Some universities (or SUs) have their own cinema, but more usually they show movies in a lecture theatre at quality levels varying from ‘fully pro’ to ‘dodgy TV sets’. Most universities have a film club which, depending on how professionally it’s run, may show several recent releases every week at rock bottom prices or may only run to renting a video once in a while and showing it in the bar.

Most towns of any size have a cinema, but you may not warm to the constant stream of hyped-up dumbed-down blockbusters. Real

movie buffs may want to ensure there’s an arthouse outlet.

Theatres

Professional theatre isn’t a luxury that students can afford every night, but most theatres offer serious discounts on student tickets if the house isn’t full.

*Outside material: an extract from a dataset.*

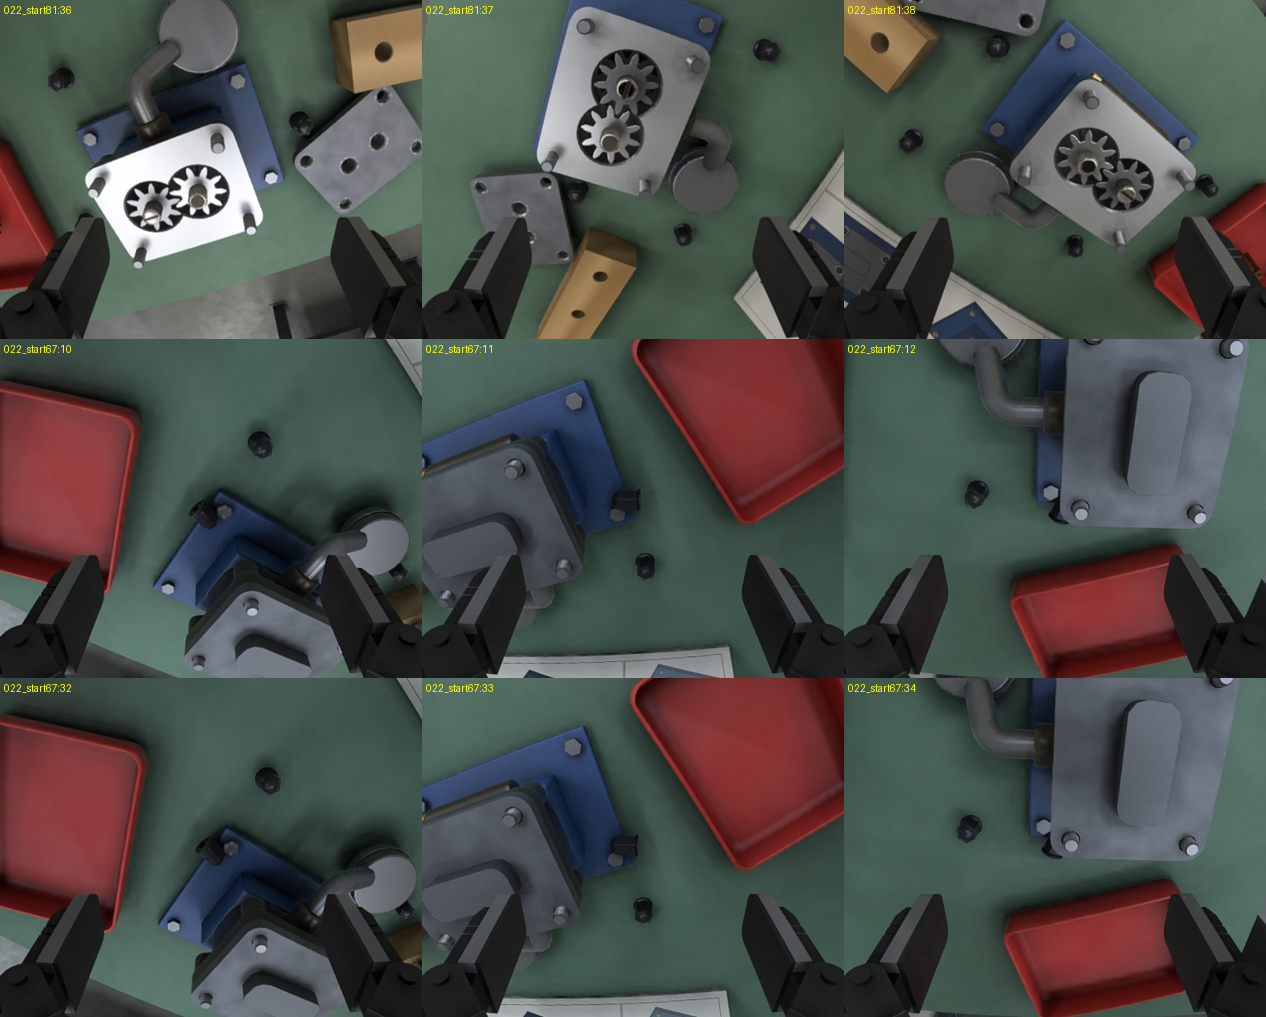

In London, this can mean students get into West End shows at the last minute for under a tenner.

Elsewhere... well, many towns have theatres showing nothing but summer specials and Xmas pantos (starring former soap actors and other D-list celebs) with nothing but Alan Ayckbourn plays in between.

On the other hand, companies like the RSC, Cheek-by-Jowl and Shared Experience take superb shows on tour in what used to be a tokenistic, but is now a genuine, effort to get the arts out of the capital and into the regions.

Meanwhile, in rooms above pubs and community workshops, there’s a wealth of talent to be discovered very cheaply. (As well as a wealth of crap.)

Although they’re outside term-time, a mention must go to the Edinburgh Festivals — the world’s biggest arts jamboree, where every nook and cranny becomes a theatre. It’s a great place for students to watch (or star in) drama and comedy, not to mention find work.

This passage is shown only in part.